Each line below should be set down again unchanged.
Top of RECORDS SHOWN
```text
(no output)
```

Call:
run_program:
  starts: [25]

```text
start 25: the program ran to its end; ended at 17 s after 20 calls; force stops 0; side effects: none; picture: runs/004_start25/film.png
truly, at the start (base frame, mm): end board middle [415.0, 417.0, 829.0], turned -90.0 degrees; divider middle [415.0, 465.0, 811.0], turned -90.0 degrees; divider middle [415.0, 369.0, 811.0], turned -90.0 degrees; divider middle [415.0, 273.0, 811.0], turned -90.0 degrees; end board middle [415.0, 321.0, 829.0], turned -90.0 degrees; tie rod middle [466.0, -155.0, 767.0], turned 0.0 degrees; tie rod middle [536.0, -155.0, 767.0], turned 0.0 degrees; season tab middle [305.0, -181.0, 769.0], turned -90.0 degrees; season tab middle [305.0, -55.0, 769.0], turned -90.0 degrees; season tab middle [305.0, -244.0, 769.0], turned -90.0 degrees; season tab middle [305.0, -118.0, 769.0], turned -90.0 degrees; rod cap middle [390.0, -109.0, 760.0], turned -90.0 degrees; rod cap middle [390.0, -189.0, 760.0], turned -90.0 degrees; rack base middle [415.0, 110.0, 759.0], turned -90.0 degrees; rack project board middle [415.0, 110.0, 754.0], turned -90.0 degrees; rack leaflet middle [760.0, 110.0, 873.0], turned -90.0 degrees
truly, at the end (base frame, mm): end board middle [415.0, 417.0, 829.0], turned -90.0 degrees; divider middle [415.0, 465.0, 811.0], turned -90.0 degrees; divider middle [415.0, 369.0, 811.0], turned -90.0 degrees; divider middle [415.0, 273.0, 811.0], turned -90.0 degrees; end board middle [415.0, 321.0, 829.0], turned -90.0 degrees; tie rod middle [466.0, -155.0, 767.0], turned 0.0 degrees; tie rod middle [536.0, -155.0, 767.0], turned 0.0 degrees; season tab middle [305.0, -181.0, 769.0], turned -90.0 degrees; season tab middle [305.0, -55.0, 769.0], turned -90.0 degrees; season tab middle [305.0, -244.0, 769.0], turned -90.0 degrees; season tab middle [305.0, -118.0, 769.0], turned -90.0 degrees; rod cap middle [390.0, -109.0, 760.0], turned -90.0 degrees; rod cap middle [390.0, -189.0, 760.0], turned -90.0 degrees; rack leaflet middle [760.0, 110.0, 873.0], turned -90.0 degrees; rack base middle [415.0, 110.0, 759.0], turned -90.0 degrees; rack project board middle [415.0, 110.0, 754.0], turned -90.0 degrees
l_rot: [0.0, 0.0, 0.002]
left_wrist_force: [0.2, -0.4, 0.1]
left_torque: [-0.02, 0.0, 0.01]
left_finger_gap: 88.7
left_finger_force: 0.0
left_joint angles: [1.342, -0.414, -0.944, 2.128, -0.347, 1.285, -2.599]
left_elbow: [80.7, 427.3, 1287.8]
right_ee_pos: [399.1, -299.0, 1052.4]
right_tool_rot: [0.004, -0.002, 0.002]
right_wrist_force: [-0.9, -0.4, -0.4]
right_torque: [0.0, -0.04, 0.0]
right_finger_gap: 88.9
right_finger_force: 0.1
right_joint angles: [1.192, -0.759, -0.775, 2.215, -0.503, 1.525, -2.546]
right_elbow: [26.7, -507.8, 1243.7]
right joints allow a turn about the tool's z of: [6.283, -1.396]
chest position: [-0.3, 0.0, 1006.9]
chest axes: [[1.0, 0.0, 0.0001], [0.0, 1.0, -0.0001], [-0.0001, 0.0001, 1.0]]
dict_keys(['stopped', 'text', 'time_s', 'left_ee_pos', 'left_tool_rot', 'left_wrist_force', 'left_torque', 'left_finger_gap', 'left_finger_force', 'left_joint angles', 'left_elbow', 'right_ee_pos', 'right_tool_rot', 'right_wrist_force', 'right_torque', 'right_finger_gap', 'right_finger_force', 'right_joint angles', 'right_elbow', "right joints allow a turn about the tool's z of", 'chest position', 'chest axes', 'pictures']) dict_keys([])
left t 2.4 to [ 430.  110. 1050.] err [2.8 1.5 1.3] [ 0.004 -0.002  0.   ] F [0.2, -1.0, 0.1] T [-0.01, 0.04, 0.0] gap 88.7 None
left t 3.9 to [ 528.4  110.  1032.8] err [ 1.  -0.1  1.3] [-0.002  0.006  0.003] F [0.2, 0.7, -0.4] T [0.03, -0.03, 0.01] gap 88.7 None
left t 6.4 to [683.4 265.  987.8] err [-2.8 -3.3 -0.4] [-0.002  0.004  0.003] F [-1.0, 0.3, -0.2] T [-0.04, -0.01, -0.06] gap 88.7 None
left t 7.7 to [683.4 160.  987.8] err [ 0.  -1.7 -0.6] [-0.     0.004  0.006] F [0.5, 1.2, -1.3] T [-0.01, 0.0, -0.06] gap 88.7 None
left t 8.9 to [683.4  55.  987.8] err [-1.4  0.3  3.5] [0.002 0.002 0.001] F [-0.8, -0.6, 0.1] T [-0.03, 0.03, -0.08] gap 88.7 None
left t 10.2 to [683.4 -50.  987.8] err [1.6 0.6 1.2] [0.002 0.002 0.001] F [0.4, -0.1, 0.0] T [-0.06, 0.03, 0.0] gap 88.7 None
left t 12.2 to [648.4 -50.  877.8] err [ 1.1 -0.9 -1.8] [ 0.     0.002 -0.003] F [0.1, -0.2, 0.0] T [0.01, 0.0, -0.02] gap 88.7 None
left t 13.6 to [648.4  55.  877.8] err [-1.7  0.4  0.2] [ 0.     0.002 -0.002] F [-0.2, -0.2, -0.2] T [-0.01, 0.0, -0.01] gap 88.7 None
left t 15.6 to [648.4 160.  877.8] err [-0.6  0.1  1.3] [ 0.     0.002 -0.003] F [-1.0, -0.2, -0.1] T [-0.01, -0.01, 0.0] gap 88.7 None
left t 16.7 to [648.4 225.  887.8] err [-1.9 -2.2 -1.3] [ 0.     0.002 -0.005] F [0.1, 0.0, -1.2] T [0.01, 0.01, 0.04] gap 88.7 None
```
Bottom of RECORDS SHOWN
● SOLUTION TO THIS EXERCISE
```text
(no output)
```

Call:
run_program:
  starts: [25]

```text
start 25: the program ran to its end; ended at 17 s after 20 calls; force stops 0; side effects: none; picture: runs/004_start25/film.png
truly, at the start (base frame, mm): end board middle [415.0, 417.0, 829.0], turned -90.0 degrees; divider middle [415.0, 465.0, 811.0], turned -90.0 degrees; divider middle [415.0, 369.0, 811.0], turned -90.0 degrees; divider middle [415.0, 273.0, 811.0], turned -90.0 degrees; end board middle [415.0, 321.0, 829.0], turned -90.0 degrees; tie rod middle [466.0, -155.0, 767.0], turned 0.0 degrees; tie rod middle [536.0, -155.0, 767.0], turned 0.0 degrees; season tab middle [305.0, -181.0, 769.0], turned -90.0 degrees; season tab middle [305.0, -55.0, 769.0], turned -90.0 degrees; season tab middle [305.0, -244.0, 769.0], turned -90.0 degrees; season tab middle [305.0, -118.0, 769.0], turned -90.0 degrees; rod cap middle [390.0, -109.0, 760.0], turned -90.0 degrees; rod cap middle [390.0, -189.0, 760.0], turned -90.0 degrees; rack base middle [415.0, 110.0, 759.0], turned -90.0 degrees; rack project board middle [415.0, 110.0, 754.0], turned -90.0 degrees; rack leaflet middle [760.0, 110.0, 873.0], turned -90.0 degrees
truly, at the end (base frame, mm): end board middle [415.0, 417.0, 829.0], turned -90.0 degrees; divider middle [415.0, 465.0, 811.0], turned -90.0 degrees; divider middle [415.0, 369.0, 811.0], turned -90.0 degrees; divider middle [415.0, 273.0, 811.0], turned -90.0 degrees; end board middle [415.0, 321.0, 829.0], turned -90.0 degrees; tie rod middle [466.0, -155.0, 767.0], turned 0.0 degrees; tie rod middle [536.0, -155.0, 767.0], turned 0.0 degrees; season tab middle [305.0, -181.0, 769.0], turned -90.0 degrees; season tab middle [305.0, -55.0, 769.0], turned -90.0 degrees; season tab middle [305.0, -244.0, 769.0], turned -90.0 degrees; season tab middle [305.0, -118.0, 769.0], turned -90.0 degrees; rod cap middle [390.0, -109.0, 760.0], turned -90.0 degrees; rod cap middle [390.0, -189.0, 760.0], turned -90.0 degrees; rack leaflet middle [760.0, 110.0, 873.0], turned -90.0 degrees; rack base middle [415.0, 110.0, 759.0], turned -90.0 degrees; rack project board middle [415.0, 110.0, 754.0], turned -90.0 degrees
l_rot: [0.0, 0.0, 0.002]
left_wrist_force: [0.2, -0.4, 0.1]
left_torque: [-0.02, 0.0, 0.01]
left_finger_gap: 88.7
left_finger_force: 0.0
left_joint angles: [1.342, -0.414, -0.944, 2.128, -0.347, 1.285, -2.599]
left_elbow: [80.7, 427.3, 1287.8]
right_ee_pos: [399.1, -299.0, 1052.4]
right_tool_rot: [0.004, -0.002, 0.002]
right_wrist_force: [-0.9, -0.4, -0.4]
right_torque: [0.0, -0.04, 0.0]
right_finger_gap: 88.9
right_finger_force: 0.1
right_joint angles: [1.192, -0.759, -0.775, 2.215, -0.503, 1.525, -2.546]
right_elbow: [26.7, -507.8, 1243.7]
right joints allow a turn about the tool's z of: [6.283, -1.396]
chest position: [-0.3, 0.0, 1006.9]
chest axes: [[1.0, 0.0, 0.0001], [0.0, 1.0, -0.0001], [-0.0001, 0.0001, 1.0]]
dict_keys(['stopped', 'text', 'time_s', 'left_ee_pos', 'left_tool_rot', 'left_wrist_force', 'left_torque', 'left_finger_gap', 'left_finger_force', 'left_joint angles', 'left_elbow', 'right_ee_pos', 'right_tool_rot', 'right_wrist_force', 'right_torque', 'right_finger_gap', 'right_finger_force', 'right_joint angles', 'right_elbow', "right joints allow a turn about the tool's z of", 'chest position', 'chest axes', 'pictures']) dict_keys([])
left t 2.4 to [ 430.  110. 1050.] err [2.8 1.5 1.3] [ 0.004 -0.002  0.   ] F [0.2, -1.0, 0.1] T [-0.01, 0.04, 0.0] gap 88.7 None
left t 3.9 to [ 528.4  110.  1032.8] err [ 1.  -0.1  1.3] [-0.002  0.006  0.003] F [0.2, 0.7, -0.4] T [0.03, -0.03, 0.01] gap 88.7 None
left t 6.4 to [683.4 265.  987.8] err [-2.8 -3.3 -0.4] [-0.002  0.004  0.003] F [-1.0, 0.3, -0.2] T [-0.04, -0.01, -0.06] gap 88.7 None
left t 7.7 to [683.4 160.  987.8] err [ 0.  -1.7 -0.6] [-0.     0.004  0.006] F [0.5, 1.2, -1.3] T [-0.01, 0.0, -0.06] gap 88.7 None
left t 8.9 to [683.4  55.  987.8] err [-1.4  0.3  3.5] [0.002 0.002 0.001] F [-0.8, -0.6, 0.1] T [-0.03, 0.03, -0.08] gap 88.7 None
left t 10.2 to [683.4 -50.  987.8] err [1.6 0.6 1.2] [0.002 0.002 0.001] F [0.4, -0.1, 0.0] T [-0.06, 0.03, 0.0] gap 88.7 None
left t 12.2 to [648.4 -50.  877.8] err [ 1.1 -0.9 -1.8] [ 0.     0.002 -0.003] F [0.1, -0.2, 0.0] T [0.01, 0.0, -0.02] gap 88.7 None
left t 13.6 to [648.4  55.  877.8] err [-1.7  0.4  0.2] [ 0.     0.002 -0.002] F [-0.2, -0.2, -0.2] T [-0.01, 0.0, -0.01] gap 88.7 None
left t 15.6 to [648.4 160.  877.8] err [-0.6  0.1  1.3] [ 0.     0.002 -0.003] F [-1.0, -0.2, -0.1] T [-0.01, -0.01, 0.0] gap 88.7 None
left t 16.7 to [648.4 225.  887.8] err [-1.9 -2.2 -1.3] [ 0.     0.002 -0.005] F [0.1, 0.0, -1.2] T [0.01, 0.01, 0.04] gap 88.7 None
```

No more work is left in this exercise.